I love her because she has some interesting takes on the things I love such as vampires, ghosts, faeries, and more. Quite often her characters come from all walks of life and it is refreshing to have a protagonist that is not middle class. I relate to her characters even when I want to punch them in the face. They are strong, diverse, flawed, and intriguing. With her stories things are not always as they appear and there is always a sense of darkness both good and bad in each of her stories. The Poison Eaters is a great little intro to Holly Black if you have not read any of her stuff before.

Most writers start out writing short stories and novellas. It’s a great way to get things going. I love them because I get a beginning and an end (not a 13 book series with a cliffhanger). When I am stuck in line or waiting I can pick up an anthology and then put it down. They are perfect and a really good indicator if I would like an author’s other works. In fact you can tell a lot about a writer based on their short stories methinks. Of course with Holly Black’s collection, I realized I dug her even more.
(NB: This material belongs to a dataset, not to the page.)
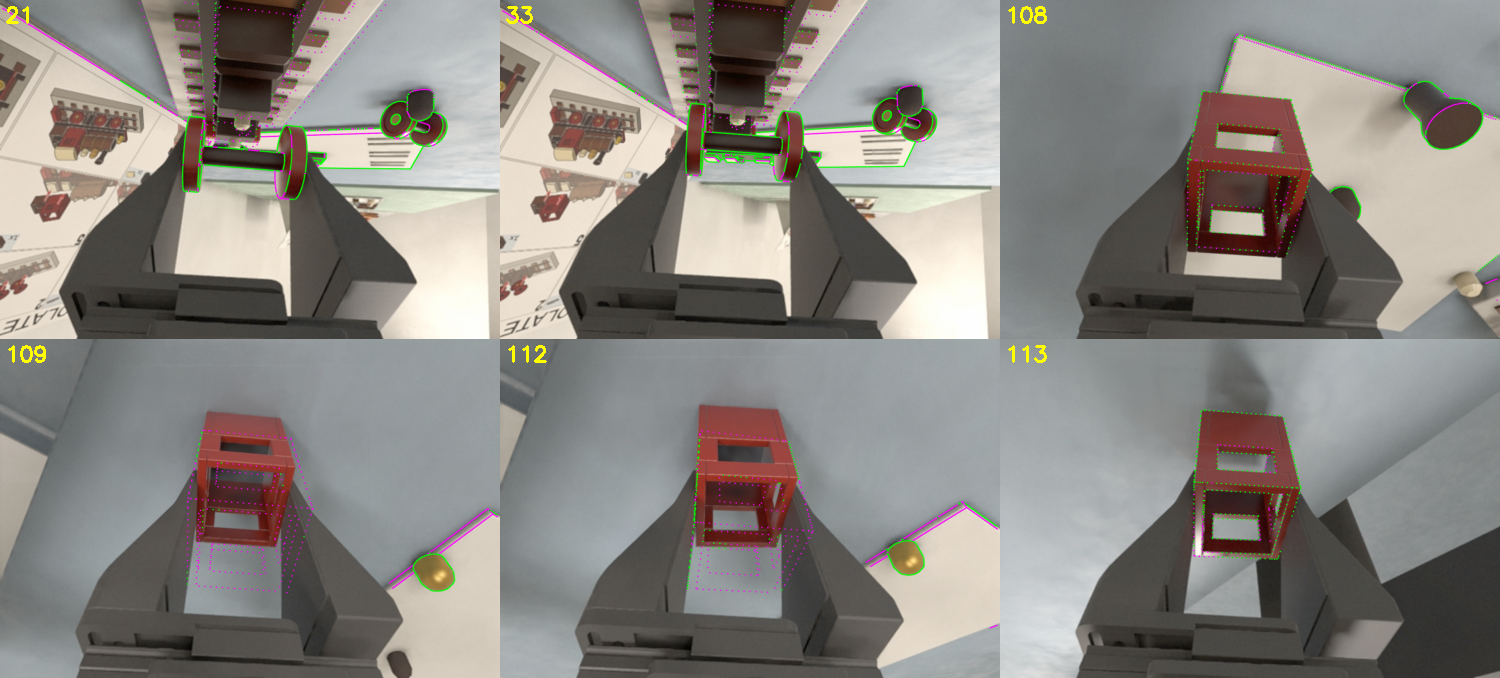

"The Coldest Girl in Coldtown" is not Tana’s story if you have read Holly Black’s more recent novel of the same name, but we get another look at Cold Towns. In this story vampirism is chic. “You've probably seen lots of video feeds from inside Coldtown. I saw them too. Pictures of girls and boys grinding together in clubs or bleeding elegantly for their celebrity vampire masters. Here's what you never see. What I'm going to show you.” (p. 27) Matilda doesn’t want to be a vampire and is trying to beat the spreading cold by not staying blood free for eighty-eight days. But the thirst is so tempting so she tries to keep herself drunk which dulls the thirst…not just for herself, but for Julian. She heads to the nearest Cold Town on a rescue mission, but it turns into something quite different. Probably one of the strongest stories of the anthology, I like having another take on the Cold Towns.

“A Reversal of Fortune” is a Deal with the Devil story involving Nikki who is having a bummer of a summer. Bored at the trailer park where she lives and bored at her job at the mall despite the copious amounts of candy she gets to eat, she wants something more. But you should be careful what you wish for. When her beloved pitbull Boo gets run over by the hunk next door she makes a deal with an old man she met on the bus. She knows who he is and what the cost will be, but he doesn’t know how much she loves candy and so she chooses the challenge. A funny, gross, but sweet little story using a plot we’ve all heard before and yet it remains something just a little bit different.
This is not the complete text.